I’ve heard guys say “she’d fuck my eyes out”, or something similar after just looking at a woman. Just hopeful thinking, I’m sure.
So, I’m a 65 year old man and have had several lovers over the years. They have been quite pretty to quite not, with most in between, and it’s been my experience that how one looks has no direct effect on their sexuality.
What’s been your experience? Women too, please. Is a physically attractive partner more sexual than one who isn’t?
Please do not ask me to define “attractive”. You all know what I mean.
Peace,
mangeorge
Well, my late husband was not terribly conventionally attractive but he was a fantastic lover.
Marilyn Monroe was widely reported to be almost incapable of orgasm during sex and not that into it (she herself reportedly confided once that Joe Dimagio was the sole exception to this for her).
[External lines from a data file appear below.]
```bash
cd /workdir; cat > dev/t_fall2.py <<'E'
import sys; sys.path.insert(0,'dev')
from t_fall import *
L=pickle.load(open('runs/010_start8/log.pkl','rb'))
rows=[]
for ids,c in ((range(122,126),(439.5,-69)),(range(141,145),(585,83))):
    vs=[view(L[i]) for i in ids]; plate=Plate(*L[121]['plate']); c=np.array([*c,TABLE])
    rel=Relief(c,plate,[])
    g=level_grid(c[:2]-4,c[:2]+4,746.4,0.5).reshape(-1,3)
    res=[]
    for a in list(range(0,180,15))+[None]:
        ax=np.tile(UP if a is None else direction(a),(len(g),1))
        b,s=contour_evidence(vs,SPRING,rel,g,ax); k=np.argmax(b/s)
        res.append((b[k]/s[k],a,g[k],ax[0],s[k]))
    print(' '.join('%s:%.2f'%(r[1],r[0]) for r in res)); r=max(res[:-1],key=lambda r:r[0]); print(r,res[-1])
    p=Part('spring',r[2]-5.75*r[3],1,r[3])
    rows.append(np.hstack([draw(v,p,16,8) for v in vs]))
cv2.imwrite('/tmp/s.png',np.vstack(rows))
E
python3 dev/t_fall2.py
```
How many men saw her and assumed she was a rabid sex kitten?
I really don’t think appearance has anything to do with sexuality, aside from the judgments people make which are often way off base but which may make it harder for the less “attractive” to exercise their sexuality.
Well, obviously, she played into the myth but she was also widely considered very attractive and yet apparently suffered from quite a bit of sexual dysfunction, to the point that some men who bedded her reported she was a “dead fuck”.
It is likely that many far more “homely girls” were far better in bed, then and now, but the assumption was that the “hot girls” just had to be awesome…:rolleyes:
I’ve been told I’m fairly attractive and I’ve always had a very high libido and been “good in bed” (into it, highly responsive, open-minded, pretty skilled, etc…) and I was asked a variation of the question, “Why are you with HIM?” for years (re’ my late husband) by those who assumed I could “do better” based solely on looks.
Um, no complaints from ME in that department… Maybe he WAS just trying harder from the get-go, but fact is, he was incredible, I’d take his sex over that of some male model who lacked his passion and skills and consideration ANY day.
Does not have to matter if she is aware or not, imo as a woman…the way she walks can hint at her degree of sexual inhibition and/or nature regardless. A woman who is comfortable in her sexuality and enjoys sex is more likely to move in a way that tends to excite a male observer. JMHO.
Dammit, missed the eidt window…I wanted to add that all this, in my previous post, is assuming she has the basics of “physical attractiveness” (and I will not ask you to define them, but simply note that preferences DO differ…some men want a “baby with back”, others not so much, etc…but the lady has an ASS and hips and legs which we are assuming are generally non-repulsive and attractive in nature to heterosexual males viewing from behind…fair?)
I got lucky with my partner. He’s one of the “beautiful people” and is AMAZING in bed. But my experience before meeting him was the opposite. In general, guys who are good-looking tend to be somewhat self-centered, especially in bed. They tend to have a “do me” attitude.
And then there are the guys with big dicks. The bigger they are, the less probability of a full erection or one that’s long-lasting. I guess it has to do with the amount of work the blood has to do. But I’ll say one thing: Guys who are big tend to be very skilled at giving oral sex. Other people have commented on this as well, but there’s no consensus about the reason.
Not having slept with very many women, I don’t really have a good answer to the OP. I will say that the reverse “sexuality affects appearance” seems to be true to a certain extent for me.
I have noticed that a person’s apparent attitude toward me (particularly vis-a-vis sex) can affect my perception of their attractiveness. For that matter I’ve noticed that a person’s attitude in general affects their attractiveness. I think there’s a lot more of a mental aspect to appearance than we generally admit (or realize). It’s been my experience that every woman that I’ve spent any length of time with goes through different levels of attractiveness. I perceive the difference as at least partly physical as well. I might meet someone in bad circumstances and find them plain or unattractive and later on find them really good-looking or conversely I may start out thinking they are really hot and later feel “meh” or even that they are ugly. And these things can go back and forth again and again if I spend time with them long enough.
I do think there’s a physical component to attractiveness that is somewhat separate from the mental world I’m speaking of, but that tends to set the baseline around which their attractiveness varies in my mind.
The Marine Corps teaches the Kama Sutra to its recruits in an attempt to lure women away from sailors of the USN. You must have caught one of the very rare success stories.
A couple of reasons. The bigger the schlong the faster you use up her natural lube. Nobody likes chafing. Along the same lines, a lot of women are intimidated by the idea of going right at it and need a thorough warming up to relax enough to make everything comfortable. Lastly, in my own case, because I know there is a distinct chance of hurting my partner inadvertently I always try to ensure that she’s gotten off before I do my thing. That’s only fair.
Physical attraction is based on determining the fitness of the offspring, not in how pleasurable the sex will be. The pleasure of sex exists to stimulate having more of it, and to create pair bonds. It is not an evolutionary goal in and of itself.
In other words, any synchronicity between beauty and “sexuality” is purely coincidental from an evolutionary perspective. Though I do admit that there is some pressure for the less physically attractive to be better in bed from an individual perspective.